By Maseme Machuka
Ecstatic crowds of Ugandans lined the streets of several local towns as a convoy of vehicles snaked through the lush, green countryside.
Inside one of the vehicles — a dark Range Rover — Kenya’s former President Moi sat clutching his trademark baton.
The crowds flashed the thumbs up salute of the National Resistance Movement (NRM), with some singing and dancing along the road.
We rode in a different vehicle, eager to cover NRM’s 24th anniversary where Moi was to be guest of honour the following day.
The Ugandans may have mistaken the convoy for that of President Yoweri Museveni, but it was evident from the start that Moi has not lost the allure that pulls crowds to him. Flashback to the previous day at his Maji Mazuri home in Eldoret, where a rare moment with the former president had beckoned us.

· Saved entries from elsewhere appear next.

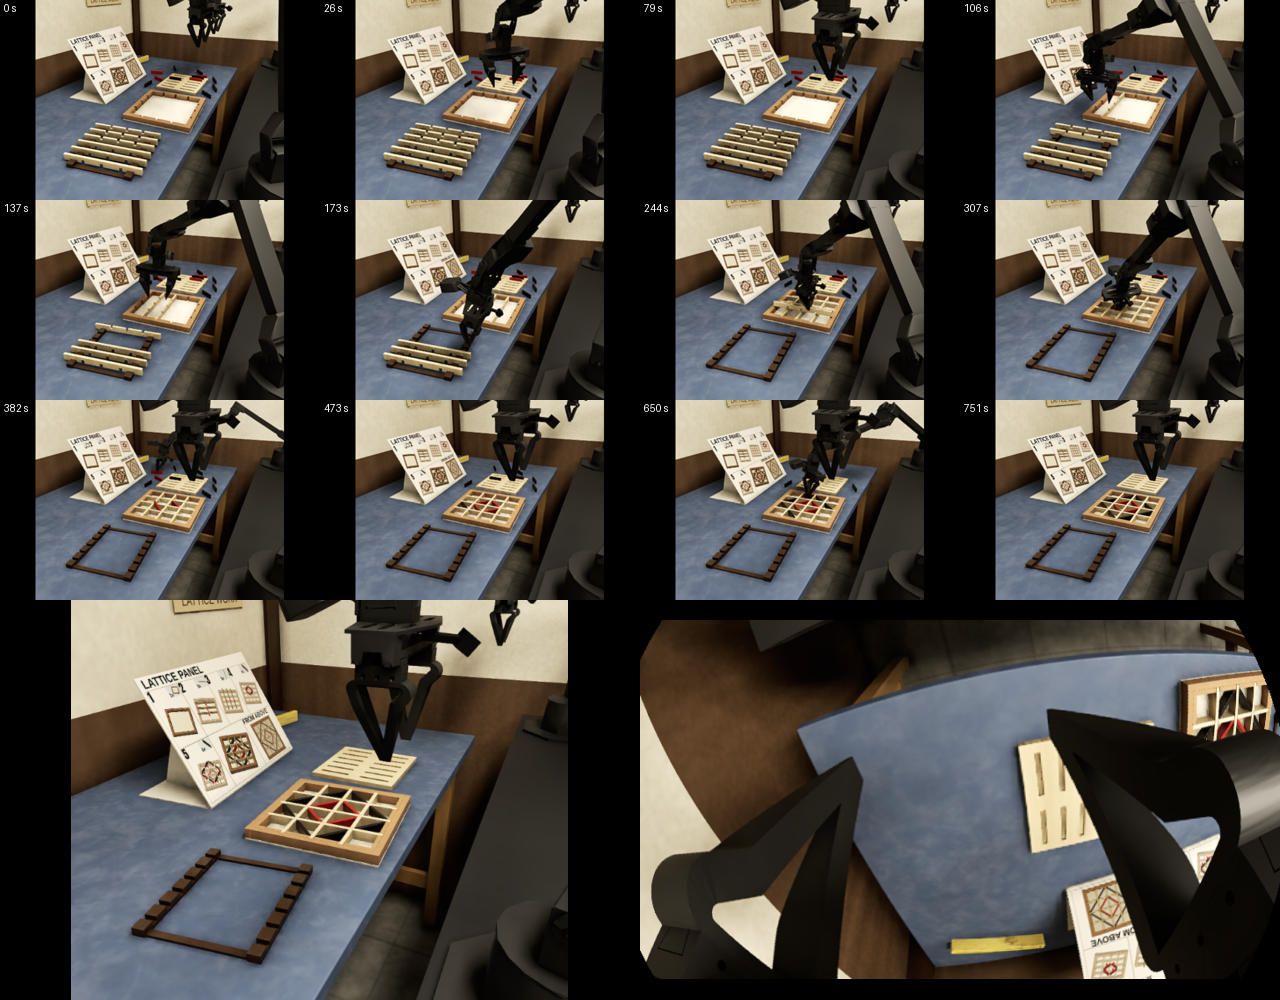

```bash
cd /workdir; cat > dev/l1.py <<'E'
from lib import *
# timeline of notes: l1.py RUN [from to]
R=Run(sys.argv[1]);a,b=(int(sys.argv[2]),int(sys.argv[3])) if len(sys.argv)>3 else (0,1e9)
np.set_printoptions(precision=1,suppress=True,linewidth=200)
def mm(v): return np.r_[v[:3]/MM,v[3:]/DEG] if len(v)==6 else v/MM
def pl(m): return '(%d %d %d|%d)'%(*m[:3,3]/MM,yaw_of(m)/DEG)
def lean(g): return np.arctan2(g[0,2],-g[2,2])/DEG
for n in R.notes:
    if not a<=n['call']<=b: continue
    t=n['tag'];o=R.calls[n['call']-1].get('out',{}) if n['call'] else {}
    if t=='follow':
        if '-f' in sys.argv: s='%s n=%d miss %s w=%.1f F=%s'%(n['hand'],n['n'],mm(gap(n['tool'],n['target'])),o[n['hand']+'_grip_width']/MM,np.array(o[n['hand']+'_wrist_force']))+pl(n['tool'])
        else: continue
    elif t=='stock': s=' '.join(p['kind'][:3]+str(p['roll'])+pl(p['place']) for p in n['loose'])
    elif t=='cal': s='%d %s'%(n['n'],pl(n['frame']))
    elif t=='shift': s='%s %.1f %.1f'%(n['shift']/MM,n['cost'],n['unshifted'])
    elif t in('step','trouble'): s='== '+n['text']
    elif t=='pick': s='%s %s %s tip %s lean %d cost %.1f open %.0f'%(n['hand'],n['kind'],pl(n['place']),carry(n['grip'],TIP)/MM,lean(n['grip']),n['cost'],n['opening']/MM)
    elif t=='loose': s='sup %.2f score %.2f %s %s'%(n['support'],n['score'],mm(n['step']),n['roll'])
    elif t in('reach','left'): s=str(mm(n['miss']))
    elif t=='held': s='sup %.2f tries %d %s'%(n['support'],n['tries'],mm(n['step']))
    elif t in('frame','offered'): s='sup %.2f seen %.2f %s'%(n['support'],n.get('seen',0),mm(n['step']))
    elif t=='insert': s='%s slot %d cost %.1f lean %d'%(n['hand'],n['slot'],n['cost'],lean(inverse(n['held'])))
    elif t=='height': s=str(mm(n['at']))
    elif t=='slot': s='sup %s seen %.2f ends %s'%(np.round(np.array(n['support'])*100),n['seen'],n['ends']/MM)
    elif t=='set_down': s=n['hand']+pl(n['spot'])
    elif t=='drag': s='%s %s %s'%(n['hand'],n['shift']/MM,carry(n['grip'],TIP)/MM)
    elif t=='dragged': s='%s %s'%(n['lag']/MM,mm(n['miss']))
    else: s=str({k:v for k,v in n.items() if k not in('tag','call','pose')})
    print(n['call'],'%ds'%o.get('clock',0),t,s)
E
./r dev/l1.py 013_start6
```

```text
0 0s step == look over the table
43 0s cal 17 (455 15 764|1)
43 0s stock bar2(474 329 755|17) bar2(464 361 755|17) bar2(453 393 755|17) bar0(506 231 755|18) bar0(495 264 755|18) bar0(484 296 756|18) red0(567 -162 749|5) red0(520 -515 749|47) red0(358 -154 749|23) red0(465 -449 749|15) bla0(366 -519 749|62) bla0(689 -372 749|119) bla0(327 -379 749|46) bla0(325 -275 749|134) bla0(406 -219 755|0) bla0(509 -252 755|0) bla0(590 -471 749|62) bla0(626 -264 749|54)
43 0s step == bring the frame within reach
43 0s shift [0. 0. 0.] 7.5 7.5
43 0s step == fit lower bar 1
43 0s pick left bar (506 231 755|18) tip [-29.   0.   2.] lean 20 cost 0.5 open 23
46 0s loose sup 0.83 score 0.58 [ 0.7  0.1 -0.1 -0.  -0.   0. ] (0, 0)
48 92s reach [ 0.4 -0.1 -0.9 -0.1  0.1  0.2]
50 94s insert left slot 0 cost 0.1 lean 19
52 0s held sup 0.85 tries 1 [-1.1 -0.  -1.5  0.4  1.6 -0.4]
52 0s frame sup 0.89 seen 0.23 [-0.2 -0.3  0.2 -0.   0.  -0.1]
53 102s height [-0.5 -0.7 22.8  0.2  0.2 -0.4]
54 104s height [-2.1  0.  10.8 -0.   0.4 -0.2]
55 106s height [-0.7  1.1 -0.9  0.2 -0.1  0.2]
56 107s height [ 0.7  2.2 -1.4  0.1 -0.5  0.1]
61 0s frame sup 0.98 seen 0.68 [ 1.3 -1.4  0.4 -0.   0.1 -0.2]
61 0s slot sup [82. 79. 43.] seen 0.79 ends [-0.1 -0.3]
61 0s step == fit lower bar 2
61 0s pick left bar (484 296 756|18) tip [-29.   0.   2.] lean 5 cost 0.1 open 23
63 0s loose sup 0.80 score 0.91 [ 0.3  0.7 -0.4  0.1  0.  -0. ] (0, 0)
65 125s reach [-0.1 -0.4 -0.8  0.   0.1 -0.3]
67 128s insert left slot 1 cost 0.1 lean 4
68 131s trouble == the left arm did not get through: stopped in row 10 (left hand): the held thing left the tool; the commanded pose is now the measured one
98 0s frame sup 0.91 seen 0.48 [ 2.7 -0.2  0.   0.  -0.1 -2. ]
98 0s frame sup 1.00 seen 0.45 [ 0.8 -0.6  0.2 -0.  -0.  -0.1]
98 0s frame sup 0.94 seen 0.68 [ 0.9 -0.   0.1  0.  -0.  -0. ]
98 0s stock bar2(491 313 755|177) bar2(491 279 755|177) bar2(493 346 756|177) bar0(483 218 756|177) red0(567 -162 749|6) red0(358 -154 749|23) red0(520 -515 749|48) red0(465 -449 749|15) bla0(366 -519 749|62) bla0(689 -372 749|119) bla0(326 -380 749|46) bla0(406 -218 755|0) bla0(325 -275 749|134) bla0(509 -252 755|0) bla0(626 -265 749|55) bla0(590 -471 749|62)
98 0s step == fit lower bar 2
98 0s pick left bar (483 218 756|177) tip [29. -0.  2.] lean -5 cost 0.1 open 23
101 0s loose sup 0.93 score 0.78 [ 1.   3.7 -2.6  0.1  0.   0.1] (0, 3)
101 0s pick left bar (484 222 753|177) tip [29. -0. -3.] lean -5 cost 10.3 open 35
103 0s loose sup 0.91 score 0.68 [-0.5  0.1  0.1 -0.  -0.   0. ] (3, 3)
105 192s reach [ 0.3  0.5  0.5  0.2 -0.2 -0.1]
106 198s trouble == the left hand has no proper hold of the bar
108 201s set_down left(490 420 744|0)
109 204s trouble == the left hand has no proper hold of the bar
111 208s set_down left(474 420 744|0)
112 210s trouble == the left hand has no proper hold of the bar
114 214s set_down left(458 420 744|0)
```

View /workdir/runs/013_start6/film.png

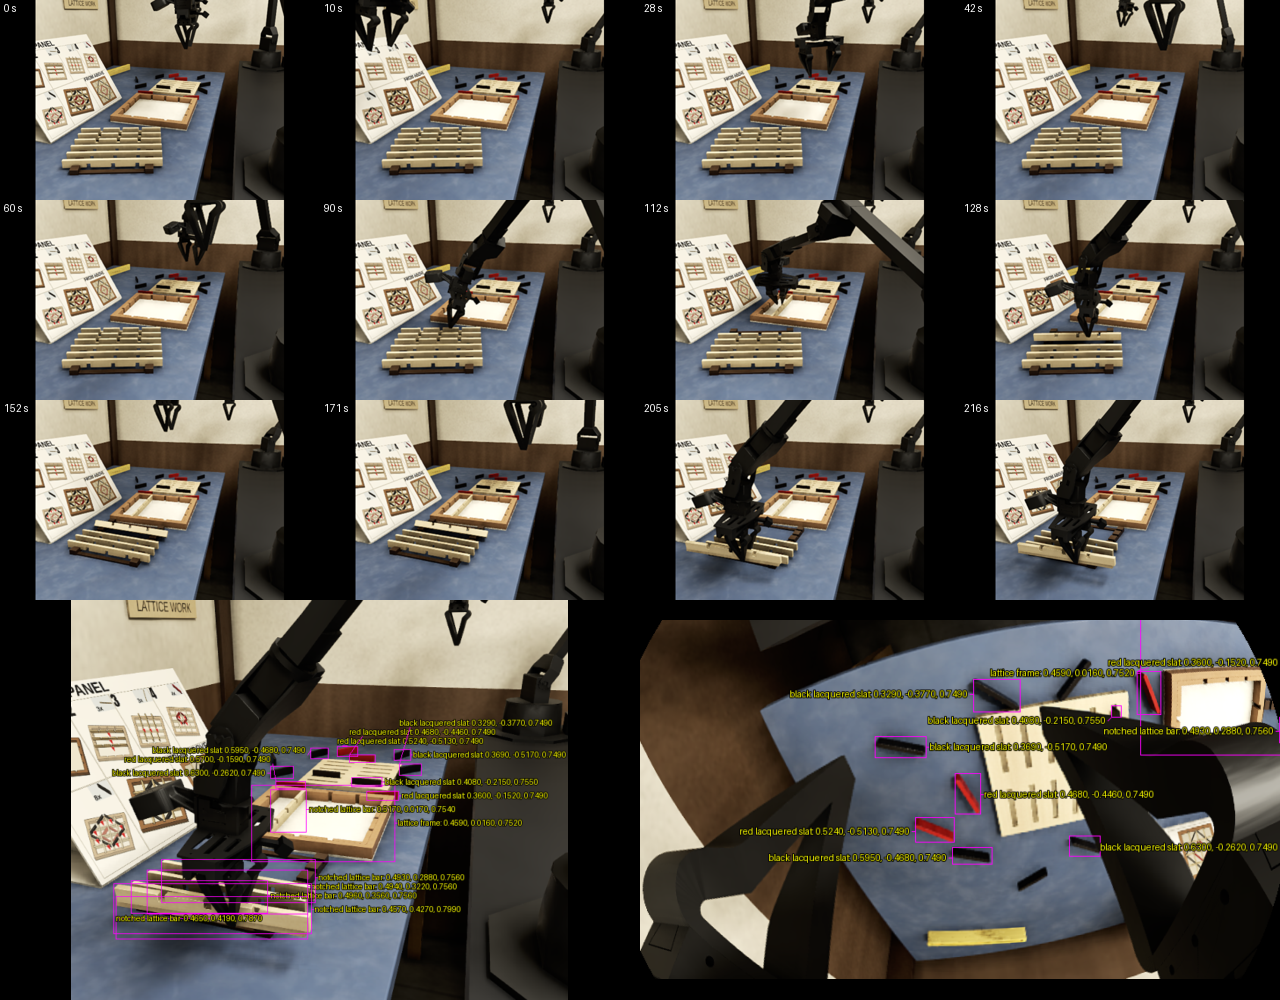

Our car is ushered into his expansive farm by hawk-eyed security details both in plain clothes and uniformed General Service Unity (GSU) men at the gates. It is 2.30 pm.
Our turn
We are ushered into one of the houses where we wait for our chance to meet him.
However, he is still outside, where he is consulting with a delegation of elders.
After some time Moi calls us in through his press secretary, Lee Njiru.
"Wapi wale vijana ya Habari." (Where are the journalists?)
All the while, I was thinking: How do you address Moi? This is the man who, as a lad, I only watched on TV as he gave orders and directives.
What would I say if he draws us into a conversation?
Dressed in a flowery, pink African shirt and black trousers, he greets us warmly and welcomes us.
Stay informed. Subscribe to our newsletter
We introduce ourselves.
He then calls for tea to be served. "Wapi chai hawa watoto wangu wanywe. Wanaweza fikiria mimi ni babu yao mchoyo." (Serve some tea for these my children. They may think I’m a mean grandfather.)
His private secretary John Lokorio calls for the waiters as Moi is served last.
"Hawa ni vijana watoto," (these are merely children) interjects Moi as Njiru says some of us were born in the 80s.
But as it later turns out, my worries were unfounded. His humility and attention on us puzzles us as he makes us feel as if we were talking to an old friend.
The ice thaws as he narrates personal anecdotes he remembers from as far back as 40 years ago.
At one time, Moi says, during the height of racism in America in the 1960s, he travelled there and remembers how tough it was for black people. He narrated how they had to look for a hotel run by black people, where they could be safe.
We later leave for Eldoret town where we spend the night before our journey to Uganda.
At 11:30 am Monday morning we join the former president’s convoy of seven cars for the journey to Malaba border town where we are met by an ecstatic crowd.
He disembarks and addresses the gathering.
"Nyinyi ni wananchi wa upande wa Kenya ama muchanganyiko?" (Are you Kenyans only or mixed with Ugandans) he asks, then makes a brief speech on integration and cross-border business. One would easily have mistaken Moi for a sitting president as enthusiastic mobs waved the one-finger Kanu salute in an ODM stronghold.
On the Ugandan side, we are met by First Deputy Prime Minister in Uganda Eriya Kategaya and Kenyan High Commissioner to Uganda Major Gen (rtd) Geoffrey Okanga.
One of them was heard saying, "This man keeps time. He has arrived at exactly 2 pm. It’s amazing!"
During the anniversary celebrations in Mbale on Tuesday, Moi clutches his trademark baton as he chats up Museveni.
On the day of departure, we are up early. And Moi, the strict timekeeper that he is, is ready to leave by 6.45am.
Throughout the trip Moi strikes me as a down-to-earth man, quite unlike the tough-talking president I had seen on TV.